Now here you see in this equation we can see that B can be cancelled. So ultimately you

get equation having A square only okay? And a and you see little bit of a modification

of this eta by z to be power one third which is the zeta we can get a simplified form like

this okay? If you if you change the sides of this one then it will be getting f double

dash plus two zeta by three A cube into zeta f dash minus f is equal to 0 okay. Now you see a boundary conditions of sequentially

changing to at zeta is equal to zero AB f dash to is nothing but del theta one by del

eta. So we have actually seen that here AB f dash is nothing but del theta one by del

theta one by del eta which is actually equal to which is actually equal to minus one so

AB f dash is becoming minus one okay.
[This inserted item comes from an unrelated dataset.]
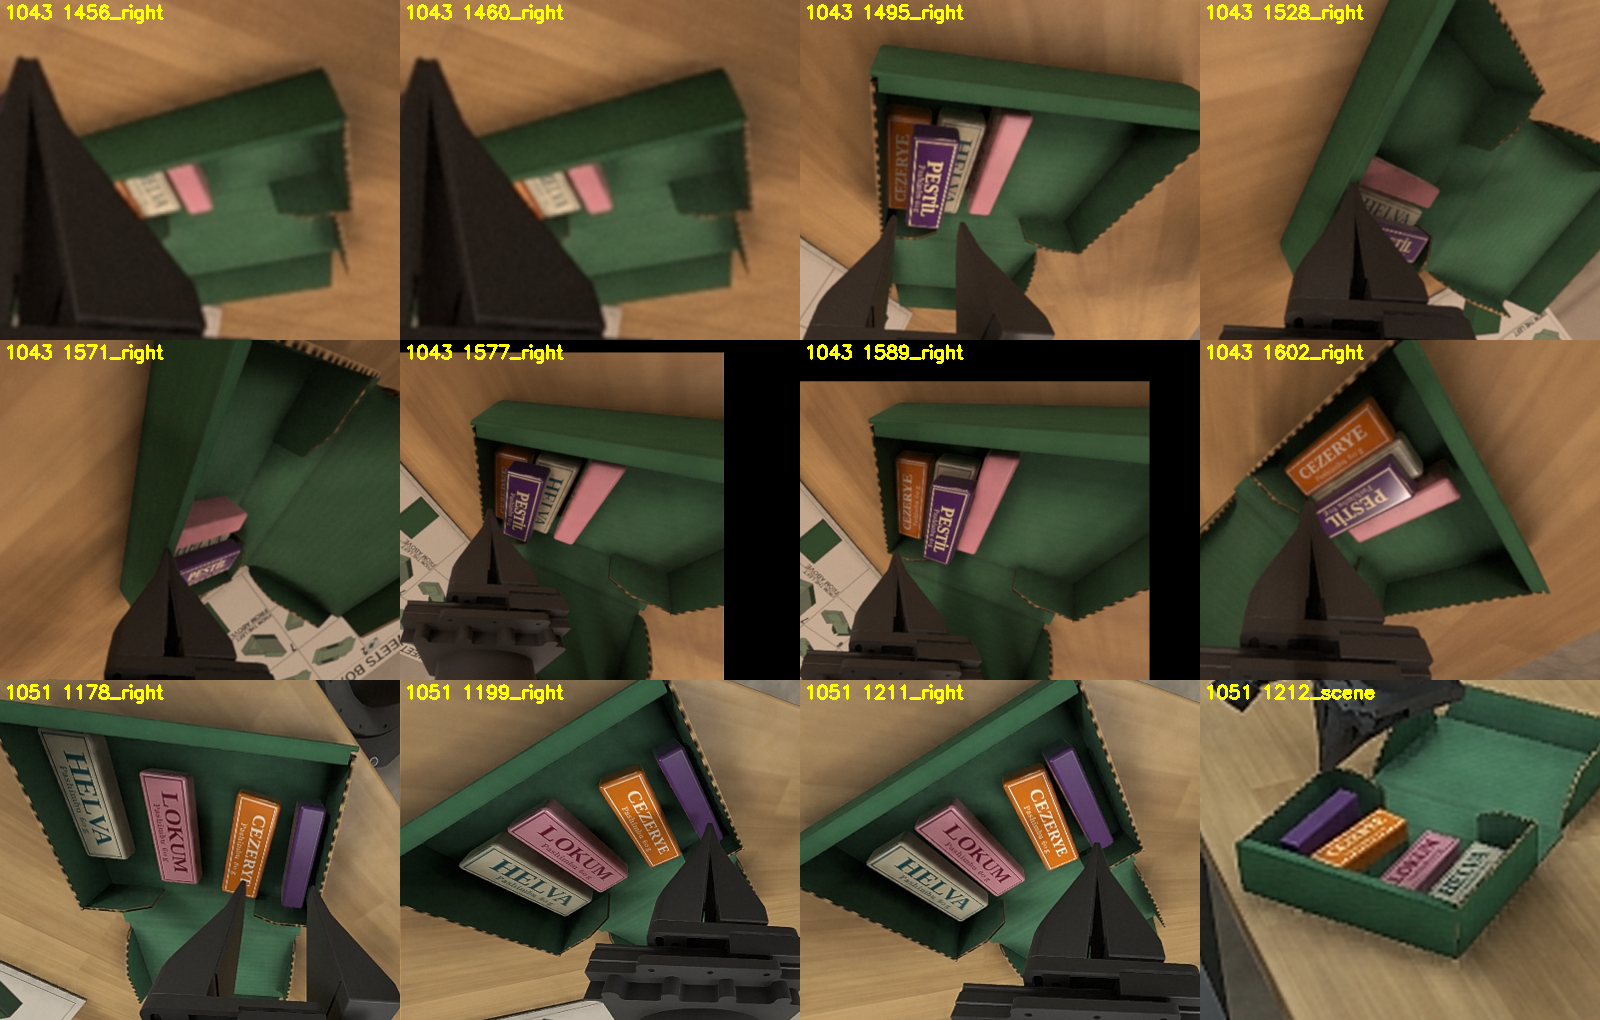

And a obviously the other boundary condition that

as zeta tends to minus and zeta tends to infinity f is becoming 0 okay. So this the equation

and we are having a two boundaries conditions over here okay. If you proceed further and try to find out

what is the value of A to make this equation simplified in loop we can choose the value

of a in this fashion three A cube is equals to one if you choose when you see three A

cube is equal to one if you choose then the equation will become very simple okay? So,

you can work down this three A cube. So, in that case in that case sorry apart from this

one we can also take this AB equals to one then the boundary condition will be also very

simple. At zeta equals to zero f dash is equal to

minus one okay? So, we have got three A cube equals to one and AB equals to one. If you

choose like this then from here we can get individual values of A and B like this. A

is equals to two third to the power one third and B is three by two to the power one third

okay. Now let us plug in all these things in our equation so our similarity variables

become eta by three by two three z by two to the power one third and theta one becomes

three z by two to the power one third f okay. So earlier here we had A and B respectively.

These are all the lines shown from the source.